August News & sightings

August.  The month that bridges winter and summer.  We often say that at some point in August it is like a switch has been thrown and suddenly temperatures rise.  Well this indeed was the case this year, but even at the end of the month and moving into September we still have cold crisp mornings and hot water bottles at night.  But we are nudging 30 degrees C in the afternoons now.  Thanks to the really heavy rains in early this year there is still a lot of water in the bush.  Although the Kafue is dropping fast and is at fairly normal levels for this time of year it is clear that seasonal pools and streams are still holding water when most years by now they would be dry.  In short this is good news for inhabitants of the park!  When we describe August as a bridge month this seems also to apply to birdlife, particularly on the river.  In the course of August we suddenly started seeing black-winged stilts, spoonbills, grey-headed gulls to name but a few.  The parrot hide got some use too.  Anyway enough chattering on.  As usual we try to tell the story of the month through images:

Airfield leopard spotted while the guides were waiting for a big fly-in group.  

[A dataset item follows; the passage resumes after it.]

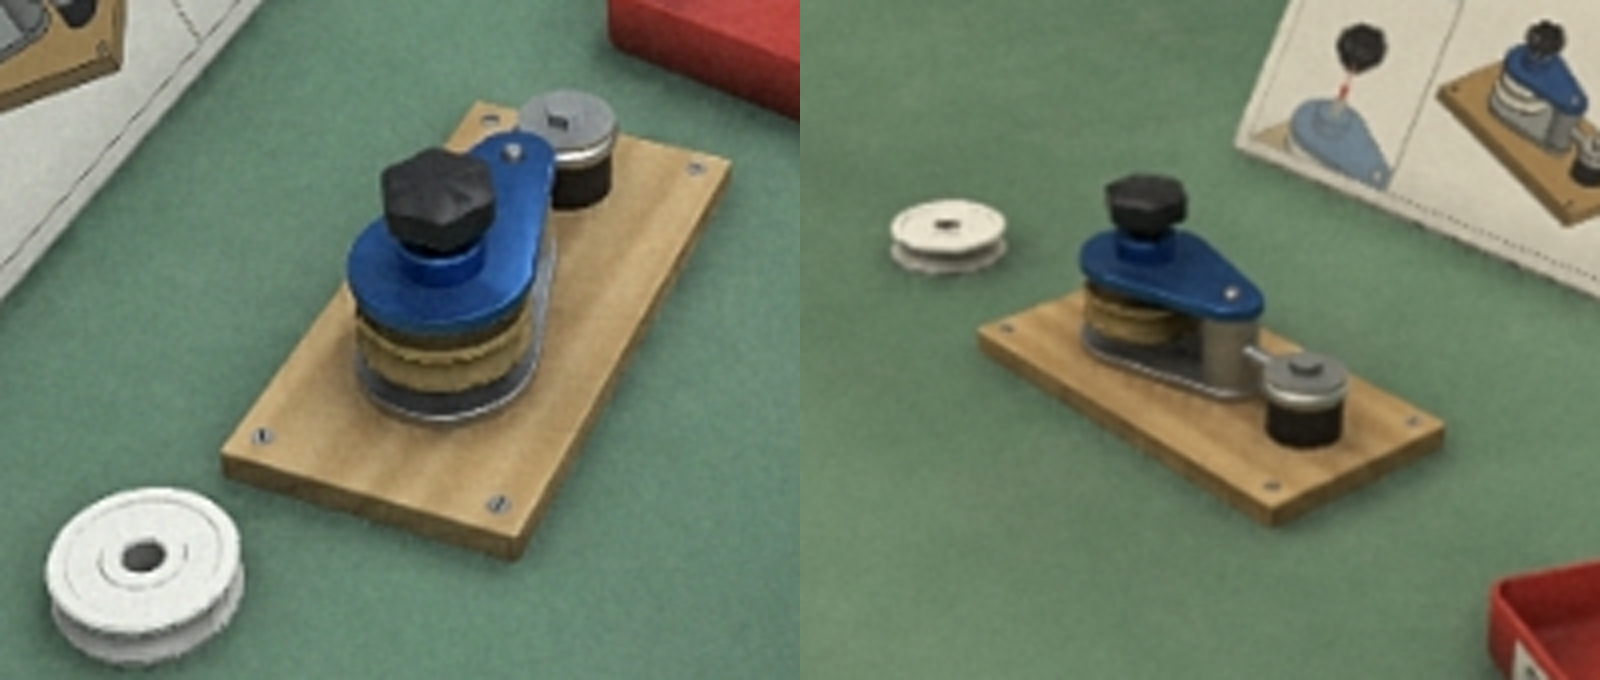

Driving back to the lodge the same group were treated to lions.  Nothing unusual in that, but I loved the fact that JohnD got the shot with Kaley’s vehicle in the background – despite the fact that it was almost dark! 

The bee-eater hide with an added perching pole for clearer bee-eater shots.  Sadly the next day there was a bee-eater disaster.  An elephant slid down the banking, right through the colony and took out half the nests.  Poor Israel was devastated and he told Julia “I don’t know how to tell Gil”.  Anway the survivors are doing fine and a new colony has been established on the opposite bank downstream. 

Bathing bateleur!  Out on the boat with visiting family we were treated to a couple of sights of birds in relatively unusual positions.  Firstly the Bateleur and then: 

This rather geometric cormorant! We then headed down to the Lake Itezhi Tezhi with the family for a few nights.  We had a great time with fellow lodge owner Andrea from Konkamoya and we were treated to great hospitality and great sights and views.  As we share a lot of guests to and from Andrea we told ourselves that this was getting to know our products…  but that is just dressing up what was just a really relaxing stay in another part of the Kafue! 

Oribi on a fantastic drive along the Nkala river.  We also really enjoyed all the sights and wildlife along the lakeshore.  

The little rocket ship that is the malachite kingfisher in action.

Lake shore buffalo. There are huge herds down there. We only caught up with smaller bachelor herds, but still great to see them.

Distant bushfire by the lake.  On the way down we were pleasantly surprised by the amount of proper early burning and how systematic it seems to have been done – proper patches and not just random swathes of hundreds of kilometers.  Hopefully all the work done by TNC on fire management is paying off.  

Nightime porcupine.  Konkamoya is quite famous for night drives.  Sadly we didn’t see the famous Aardvarks, but this spotlit porcupine was a good second prize! 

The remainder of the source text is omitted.